Ces derniers jours, les contrôles se sont multipliés pour tenter d'intercepter les pétards importés et vendus illégalement. Et les prises sont conséquentes : près de deux tonne d'artifices saisies dans le Bas-Rhin, dont 580 kg, mardi matin sur le parking d'un magasin à Schweighouse-sur-Moder.
Deux tonnes saisies dans le Bas-Rhin a indiqué Roland Ries
Conformément à une tradition germanique, les Alsaciens ont l'habitude de fêter la Nouvelle année dans un vacarme pyrotechnique: pendant une bonne partie de la nuit, pétards et feux d'artifice fusent de toutes parts, dans les rues, les jardins, voire sur les balcons. Et chaque année, les services d'urgences doivent prendre en charge de graves blessures, notamment aux mains et aux yeux.
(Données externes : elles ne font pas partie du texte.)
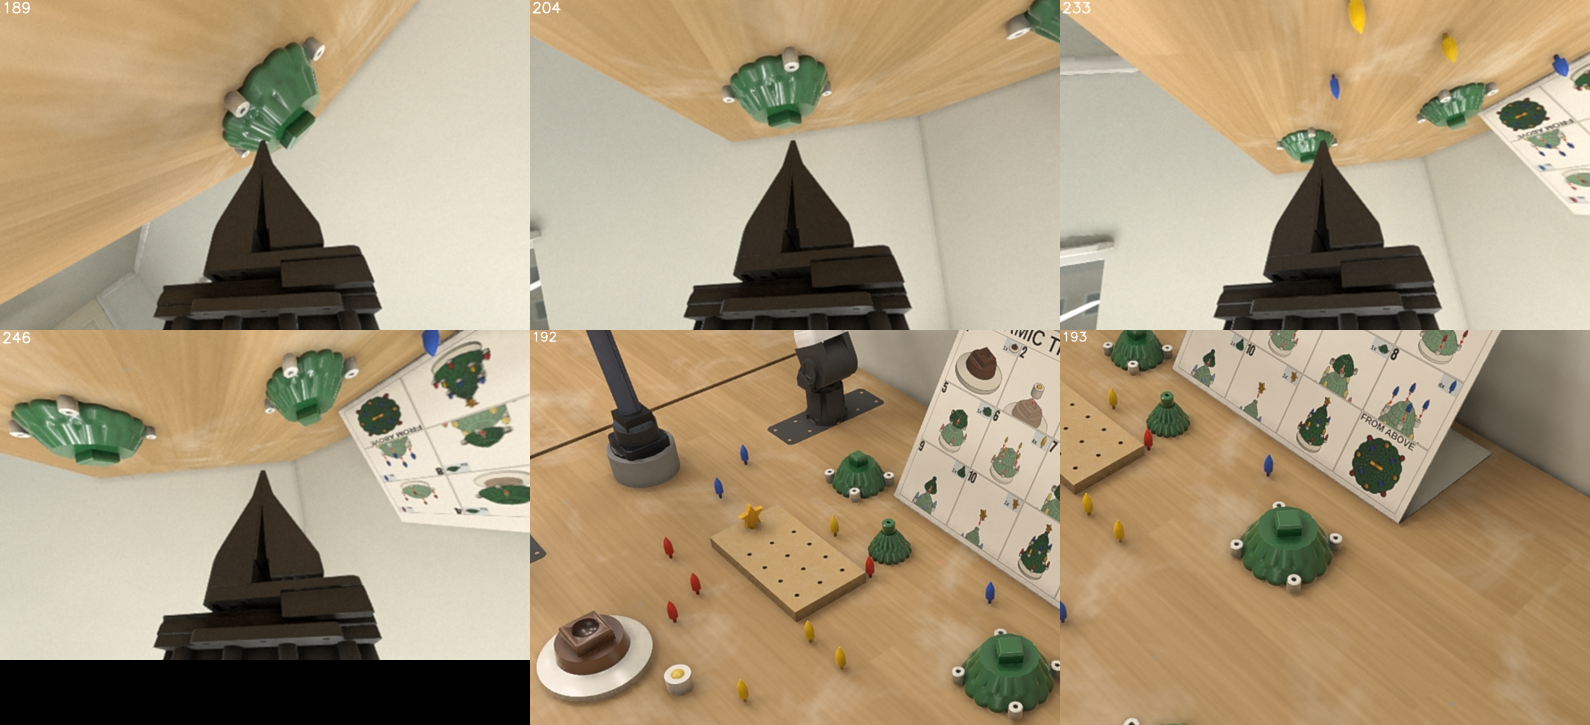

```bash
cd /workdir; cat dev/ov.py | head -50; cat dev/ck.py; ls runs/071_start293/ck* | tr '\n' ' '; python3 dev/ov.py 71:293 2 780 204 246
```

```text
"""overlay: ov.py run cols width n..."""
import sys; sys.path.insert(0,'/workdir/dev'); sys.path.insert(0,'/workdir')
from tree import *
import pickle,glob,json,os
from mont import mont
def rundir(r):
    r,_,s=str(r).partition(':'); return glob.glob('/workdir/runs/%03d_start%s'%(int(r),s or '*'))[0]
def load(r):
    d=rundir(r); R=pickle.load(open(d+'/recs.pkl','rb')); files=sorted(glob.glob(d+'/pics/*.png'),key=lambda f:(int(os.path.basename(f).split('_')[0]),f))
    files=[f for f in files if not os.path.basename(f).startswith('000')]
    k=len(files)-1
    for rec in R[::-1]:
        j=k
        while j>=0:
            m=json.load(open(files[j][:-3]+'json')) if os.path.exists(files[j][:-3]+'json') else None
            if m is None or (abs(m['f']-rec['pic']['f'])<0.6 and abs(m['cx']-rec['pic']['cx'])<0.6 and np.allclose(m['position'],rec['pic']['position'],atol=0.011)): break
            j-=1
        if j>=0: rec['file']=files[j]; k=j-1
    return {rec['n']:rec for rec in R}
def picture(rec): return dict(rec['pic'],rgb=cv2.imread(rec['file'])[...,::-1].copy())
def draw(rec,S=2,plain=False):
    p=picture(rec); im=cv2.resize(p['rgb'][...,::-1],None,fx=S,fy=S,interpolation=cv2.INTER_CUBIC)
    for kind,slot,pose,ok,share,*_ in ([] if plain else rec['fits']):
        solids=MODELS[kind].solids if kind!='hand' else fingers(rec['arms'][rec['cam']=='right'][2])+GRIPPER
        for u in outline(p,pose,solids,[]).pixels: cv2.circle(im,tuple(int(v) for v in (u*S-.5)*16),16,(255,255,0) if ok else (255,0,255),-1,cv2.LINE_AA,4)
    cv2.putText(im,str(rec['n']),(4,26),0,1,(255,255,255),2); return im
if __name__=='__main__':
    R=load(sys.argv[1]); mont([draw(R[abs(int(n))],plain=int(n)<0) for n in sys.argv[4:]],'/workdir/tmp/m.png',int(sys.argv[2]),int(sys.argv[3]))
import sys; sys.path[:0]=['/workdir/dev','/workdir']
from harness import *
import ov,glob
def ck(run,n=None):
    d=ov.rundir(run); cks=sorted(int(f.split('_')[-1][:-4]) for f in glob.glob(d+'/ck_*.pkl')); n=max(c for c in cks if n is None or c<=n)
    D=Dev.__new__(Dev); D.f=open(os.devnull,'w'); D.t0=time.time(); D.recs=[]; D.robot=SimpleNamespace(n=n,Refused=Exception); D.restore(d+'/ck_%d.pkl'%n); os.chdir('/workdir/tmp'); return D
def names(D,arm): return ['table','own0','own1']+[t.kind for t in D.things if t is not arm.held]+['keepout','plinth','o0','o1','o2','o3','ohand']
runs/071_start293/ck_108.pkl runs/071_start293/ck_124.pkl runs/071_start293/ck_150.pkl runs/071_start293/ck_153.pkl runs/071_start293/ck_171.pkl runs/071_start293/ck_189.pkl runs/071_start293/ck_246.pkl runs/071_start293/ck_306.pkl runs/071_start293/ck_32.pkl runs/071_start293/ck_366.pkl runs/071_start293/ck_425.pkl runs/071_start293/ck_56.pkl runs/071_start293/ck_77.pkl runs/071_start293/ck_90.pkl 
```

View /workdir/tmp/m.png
Deux hommes d'une vingtaine d'années avaient succombé l'an dernier à des blessures au visage.
Citant le cas des "gros pétards" à Strasbourg et Mulhouse, le ministre de l'Intérieur, Manuel Valls, a rappelé mardi que ces villes alsaciennes faisaient partie des territoires qui "font comme tous les ans l'objet d'une surveillance particulière". Face au danger, policiers et gendarmes y ont multiplié les contrôles cette année. Depuis quelques jours ils ont saisi quelque 470 kilos de pétards et autres explosifs, soit chez des vendeurs à la sauvette, soit sur des particuliers qui étaient allés les acheter en Allemagne voisine, où ils sont disponibles en abondance les jours précèdent la Saint-Sylvestre. Une trentaine de kilos ont encore été saisis par la police dans la nuit de lundi à mardi, lors de divers contrôles.
Car cette année, sur décision des deux préfets alsaciens, la réglementation est particulièrement stricte: seuls les plus petits pétards (de catégorie K1) sont désormais autorisés, et uniquement pour les plus de 12 ans. Les plus puissants, "Tigre", "Bison" et autres mortiers, cauchemars des services d'urgence, nécessitent des autorisations.
"On va encore en baver"
En outre, les particuliers n'ont pas le droit de s'approvisionner en Allemagne. Formellement, l'usage des pétards est même interdit "à moins de 50 mètres des immeubles d'habitation", ce qui revient à une interdiction de facto en ville... bien difficile à faire appliquer. La presse locale observait récemment que cette mesure donnerait cependant un outil juridique aux forces de l'ordre pour appréhender les individus dont le comportement serait jugé particulièrement dangereux. La communication en direction du jeune public a été particulièrement musclée, avec notamment des séances d'information organisées dans tous les collèges du Bas-Rhin, depuis le début du mois d'octobre et jusqu'aux vacances de Noël. Objectif: toucher les 12.000 élèves de 4e du département.Dans les deux services d'urgence "SOS Main" de l'agglomération strasbourgeoise, le personnel soignant se préparait mardi, une nouvelle fois, à une nuit difficile. "On sait qu'on va encore en baver", soupire le Dr Philippe Liverneaux, chirurgien. Pour la Saint-Sylvestre, l'équipe de "SOS Mains" qu'il dirige, à Illkirch en banlieue de Strasbourg, a doublé ses effectifs. "On ne guérit pas d'une main déchirée par un explosif", met en garde de son côté Patrick Laemmel, cadre infirmier dans un autre service spécialisé à Strasbourg. Pendant la nuit du réveillon, "à minuit et quart, notre salle d'attente évoque un état de guerre, avec des mains déchiquettées", a-t-il dit à France Bleu Alsace.
A Thannenkirch, petit village du Centre-Alsace endeuillé l'an dernier par un accident mortel, le maire, Hubert Bihl, a fait distribuer dans toutes les boîtes à lettres un tract où l'on pouvait lire: "l'équipe municipale vous demande de dire non à ces manifestations meurtrières". Mais l'édile a reconnu ne pas croire "qu'un arrêté du maire puisse faire en sorte qu'on ne +pète+ plus de pétards, il faut que ça reste une réaction spontanée des habitants", a-t-il dit dans un entretien à France 3 Alsace.
Les fabricants de pétards, ulcérés par le manque à gagner découlant de la réglementation locale, ont saisi la justice administrative pour dénoncer une "entrave à la liberté du commerce". "Ils sont dans leur rôle. Mais personnellement, je trouve que contester ainsi une réglementation visant à protéger la vie des gens, ce n'est pas très moral", a commenté le préfet Stéphane Bouillon à propos de cette procédure, toujours en cours.